Nine Months (since we picked her from the patch)
My baby turns nine months today which means that she has lived outside of me for the general ogling, snuggling, and worrying over just as long as she was in my belly for the general ogling, snuggling and worrying over en utero. Sometimes I still catch a look at her, particularly when she does something so...human?...and which demonstrates character, like this morning when we went to Itsy Bitsy Yoga and the teacher wasn't there and she sort of looked up at me like, you interrupted my nap for this? and I wonder, How did you get this way? How did your little downy newborn head slip out of my Texas quarterback grip and roll nine months away from me? That is what the visceral experience of having a nine month-old is like. She is nine months away from me. In nine years she will be nine years away from me. I feel the tug because, as Rachel Cusk writes in the book quoted yesterday, she was in my consciousness for nine whole months and therefore she will forever be in my consciousness. I feel strange, skinned when she is not with me, and yet I feel a mournfulness for my old, untethered life when she is with me. She is developing her own personality, her own set of likes (banana slices, chucking pacifiers into the pacifier junkyard behind her crib) and dislikes (green beans, having her diaper changed) and these are outside the realm of my control. They exist in a sphere that is all Madigan, penetrable by countless influences, of which her father and I will be competing all day and all night for the rest of her life. This is the best and hardest part of being a parent. We can and will mightily love her enough that she will know that she can always return to us; we are her place of origin. We can and will mightily train her enough that she will know that she is not meant to remain forever with us in this place of origin. But knowing our responsibilities and executing them accordingly does not mean they are any easier.
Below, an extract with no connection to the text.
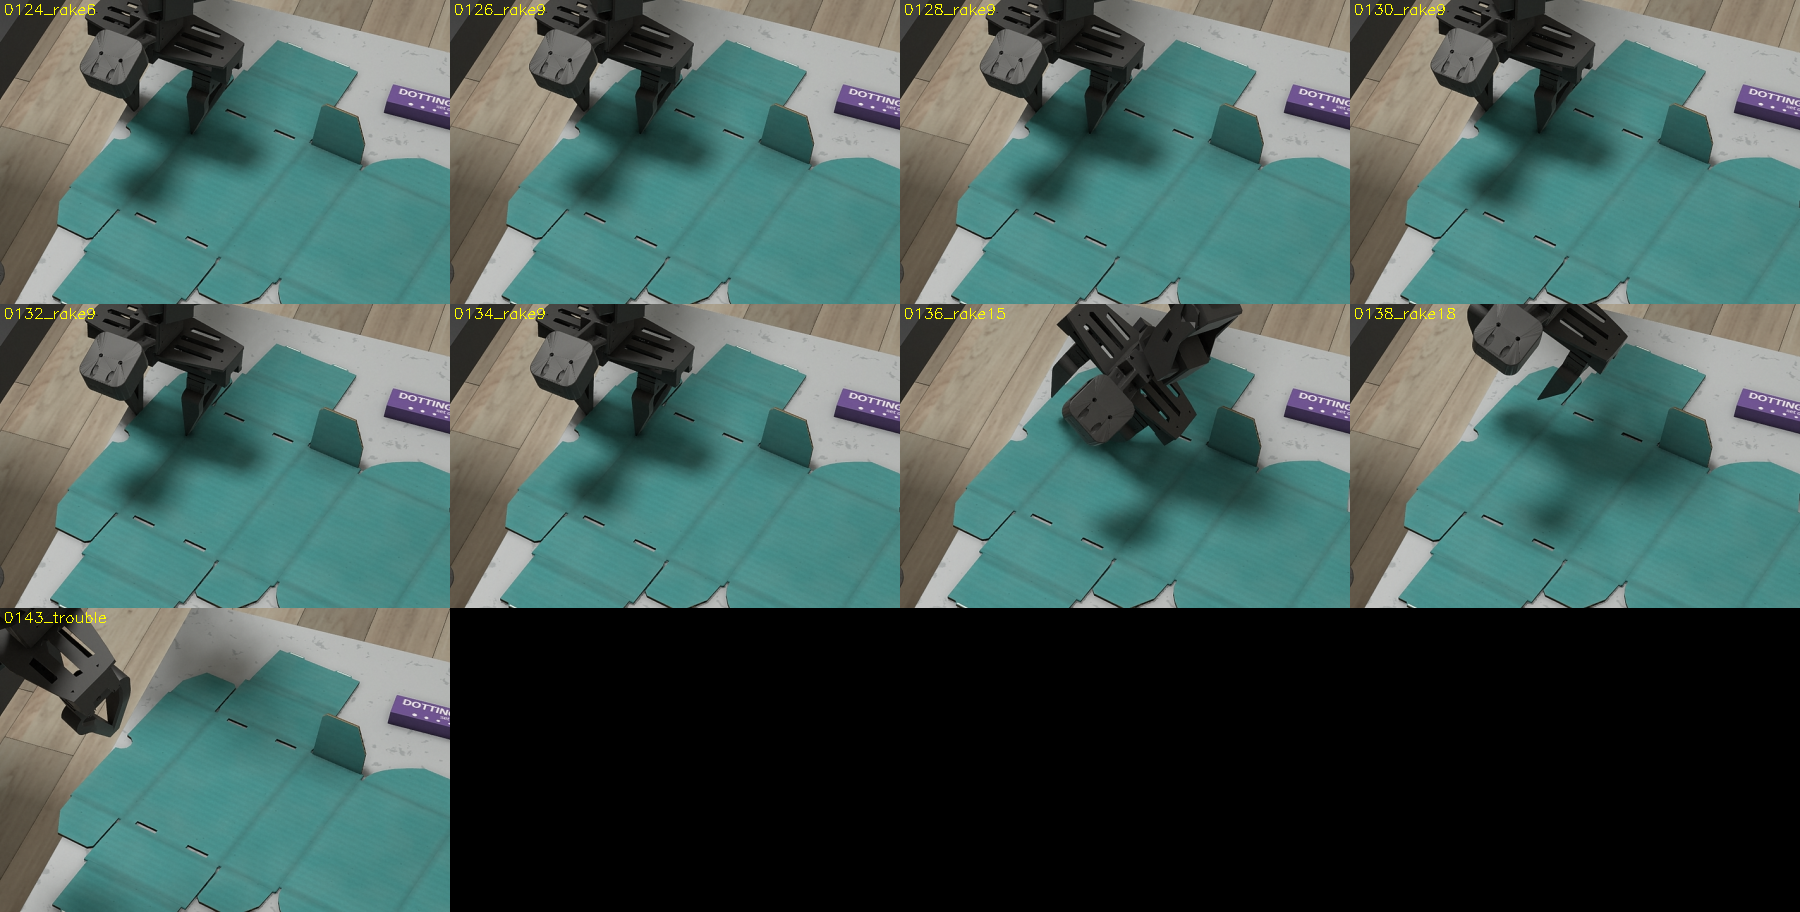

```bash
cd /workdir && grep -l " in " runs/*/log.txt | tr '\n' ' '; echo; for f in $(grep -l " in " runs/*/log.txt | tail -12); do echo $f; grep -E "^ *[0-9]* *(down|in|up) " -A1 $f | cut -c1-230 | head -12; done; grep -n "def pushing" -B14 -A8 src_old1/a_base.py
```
One thing that has gotten a bit easier, though, in light of this responsibility is contending with other afflictions and dilemmas. I used to completely crumble at insensitivity, used to obsess Carrie Bradshaw-style about conversations I would never have, about e-mails i would never send, about people that really should not have pulled such weight in my decision-making. Now those pestilences are but pesky little gnats at the corner of my consciousness. I squint to see them, swat randomly at them, and get on with the business of developing a sound and godly character in my daughter. Who has, at times, been known to give me the most joy I have ever experienced in this life.
***
Can't you just hear her? "Dad! You're doing it wrong. Can I drive?"
Red Bull, a fascinating and totally ergo can for the holding.
The baby books don't tell you this: By nine months, child will totally pose for pictures with face mashed up against mesh pack n' play netting because child will know it is funny.